Ma petite enfance ne me laisse aucun souvenir précis. Seulement des débris de sensations, effluves, parfums, sons, frissons et rêves désormais dilués parmi les remous du temps instable. Lorsque j'essaie de remonter le fleuve de ma vie, j'y retrouve nombres de détails, flottant ici et là dans les recoins du lit tortueux, mais jamais l'eau ne me révèle une vision claire : toujours brouillée, toujours floue, comme morte, assassinée par ma mémoire traître. Dans ce récit je vous lègue ces rares événements que le temps n'a pas réussi à altérer totalement, ces évènements qui vous imprègnent de leur essence et de leur goût jusqu'à la marche vers les trois paradis. Ce sont mes mots qui donnent vie à mon passé. Ils s'agencent, s'accordent, pour que les crevasses se remplissent et pour que les visages s'animent de paroles. Le temps oublié me chuchote son histoire, me livre ses secrets au creux de l'oreille et je les souffle à mon tour, du bout de ma plume. Mais ne vous détrompez pas : il n'y a rien de faux dans mon récit, seulement rien de vrai.

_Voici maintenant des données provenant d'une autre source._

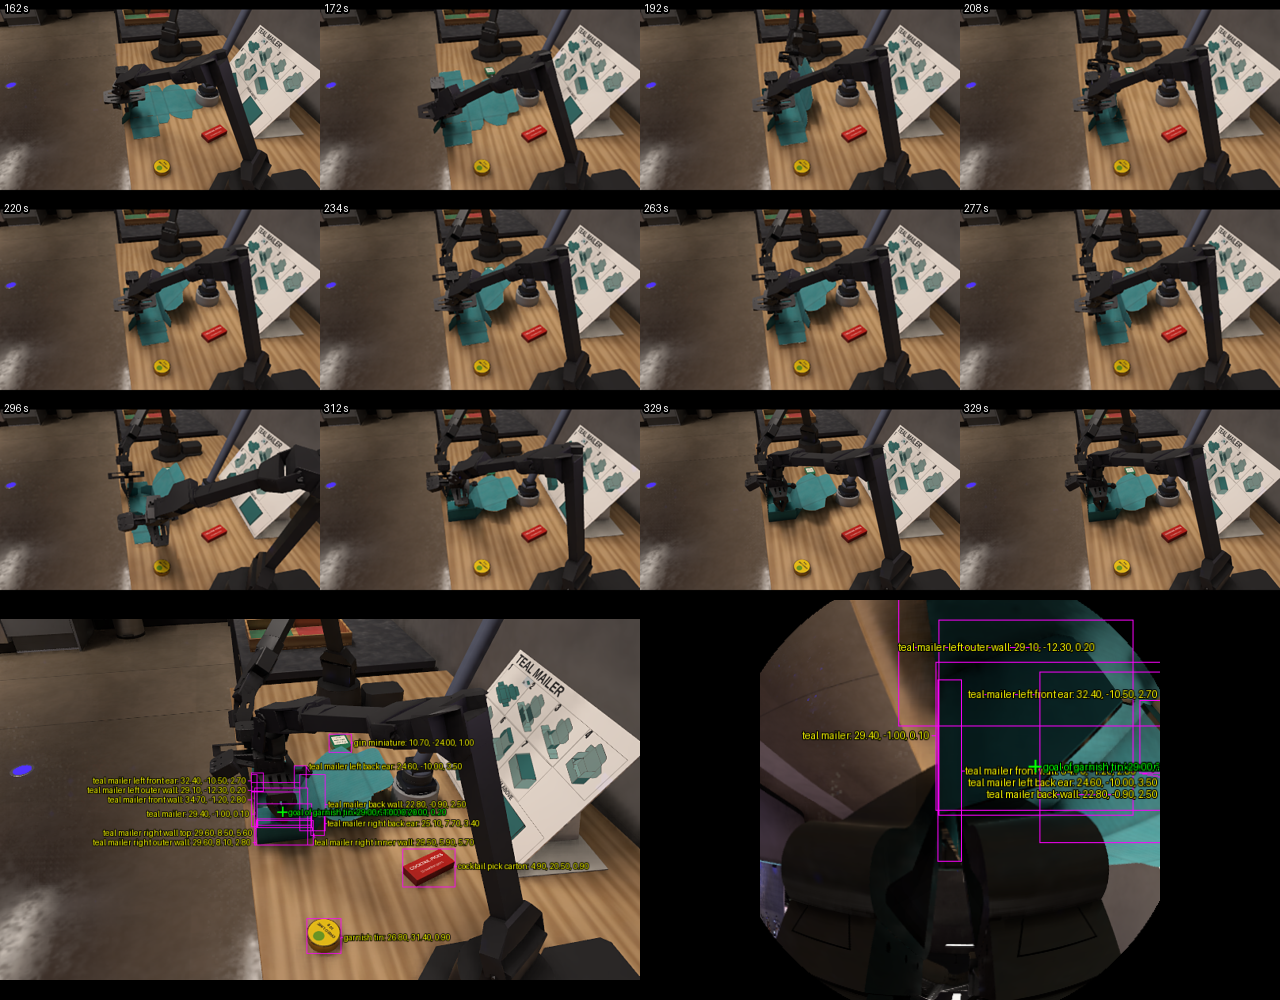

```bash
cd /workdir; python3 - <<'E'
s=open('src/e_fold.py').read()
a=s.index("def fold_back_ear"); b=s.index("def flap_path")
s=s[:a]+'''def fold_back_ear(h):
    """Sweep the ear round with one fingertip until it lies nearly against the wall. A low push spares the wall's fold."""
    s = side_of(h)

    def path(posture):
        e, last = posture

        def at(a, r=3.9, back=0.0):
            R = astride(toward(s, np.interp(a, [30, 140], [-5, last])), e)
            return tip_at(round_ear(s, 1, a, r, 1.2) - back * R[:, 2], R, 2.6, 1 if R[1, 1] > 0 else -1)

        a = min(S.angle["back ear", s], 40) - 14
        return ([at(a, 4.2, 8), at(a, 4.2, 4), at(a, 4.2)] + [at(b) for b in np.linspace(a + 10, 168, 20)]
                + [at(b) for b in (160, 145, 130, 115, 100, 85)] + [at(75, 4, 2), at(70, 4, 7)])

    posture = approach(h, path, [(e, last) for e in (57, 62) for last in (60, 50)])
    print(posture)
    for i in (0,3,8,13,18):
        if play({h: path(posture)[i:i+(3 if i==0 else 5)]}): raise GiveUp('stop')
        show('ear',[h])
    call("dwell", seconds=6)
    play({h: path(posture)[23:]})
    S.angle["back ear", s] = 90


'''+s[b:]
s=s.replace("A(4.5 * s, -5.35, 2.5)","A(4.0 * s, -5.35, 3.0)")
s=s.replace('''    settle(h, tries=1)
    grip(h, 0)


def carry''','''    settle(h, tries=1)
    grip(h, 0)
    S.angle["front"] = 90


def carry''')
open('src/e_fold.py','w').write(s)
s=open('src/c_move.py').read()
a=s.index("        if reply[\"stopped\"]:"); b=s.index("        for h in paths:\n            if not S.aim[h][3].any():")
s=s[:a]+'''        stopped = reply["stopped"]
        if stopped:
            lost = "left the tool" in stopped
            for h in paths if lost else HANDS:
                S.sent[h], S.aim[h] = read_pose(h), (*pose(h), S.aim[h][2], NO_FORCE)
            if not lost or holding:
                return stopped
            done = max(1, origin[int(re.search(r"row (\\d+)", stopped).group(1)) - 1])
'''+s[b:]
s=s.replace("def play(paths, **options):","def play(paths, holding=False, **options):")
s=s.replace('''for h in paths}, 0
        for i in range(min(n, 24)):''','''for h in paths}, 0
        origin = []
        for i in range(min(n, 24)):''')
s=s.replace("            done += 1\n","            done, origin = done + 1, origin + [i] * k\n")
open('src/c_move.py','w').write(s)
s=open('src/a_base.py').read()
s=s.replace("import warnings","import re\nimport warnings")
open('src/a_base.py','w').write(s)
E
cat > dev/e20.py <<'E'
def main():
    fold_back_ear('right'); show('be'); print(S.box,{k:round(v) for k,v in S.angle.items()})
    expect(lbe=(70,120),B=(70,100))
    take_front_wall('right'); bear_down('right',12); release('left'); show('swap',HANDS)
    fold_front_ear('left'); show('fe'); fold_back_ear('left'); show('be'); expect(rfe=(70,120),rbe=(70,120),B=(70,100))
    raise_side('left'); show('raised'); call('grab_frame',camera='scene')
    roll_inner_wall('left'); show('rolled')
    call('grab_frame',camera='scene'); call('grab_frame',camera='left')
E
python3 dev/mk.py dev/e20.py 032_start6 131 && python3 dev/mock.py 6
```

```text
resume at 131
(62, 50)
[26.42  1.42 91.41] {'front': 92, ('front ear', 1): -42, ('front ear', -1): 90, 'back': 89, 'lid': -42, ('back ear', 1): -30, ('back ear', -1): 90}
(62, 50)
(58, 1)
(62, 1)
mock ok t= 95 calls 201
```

A dire vrai, le chemin du retour jusqu'à la chaleur rassurante du château fut l'un de ces épisodes dont il ne me reste quasiment rien. Je visualise seulement le contour sombre du bâtiment, ses tours épaisses déchirant la nuit tels les crocs d'un ours enragé. Le château se trouvait sur le littoral, sortant de la glace tel un moineau cassant sa coquille blanche. Le bas de ses fondations n'était jamais visible, toujours enseveli sous plusieurs mètres de neige qui bloquaient les portes d'honneur et s'infiltraient dans les couloirs chaleureux à la moindre occasion. Telle une tâche d'encre, sombre et tenace, la demeure supportait l'impétuosité de l'hiver depuis sept cents années. La violence des rafales glacées et les hurlements de loups avaient autant façonné la silhouette du château que les pioches qui avaient taillé la roche noire. C'était les vhâris, sur leurs bateaux de bois qui étaient venus s'installer sur cette terre encore inconnue et qui avaient construit au fil des générations ce bâtiment. Leur gloire passée, les fiers guerriers avaient quitté le sud, abandonnant pillages, viols et guerres derrière eux pour trouver un nouveau monde qui n'appartiendrait qu'à eux. Ils avaient subi la défaite, ainsi voulaient-ils mourir au milieu du froid et de l'océan sans personne pour témoigner de leur honte. C'étaient mes ancêtres, et leur folie coulait dans mes veines.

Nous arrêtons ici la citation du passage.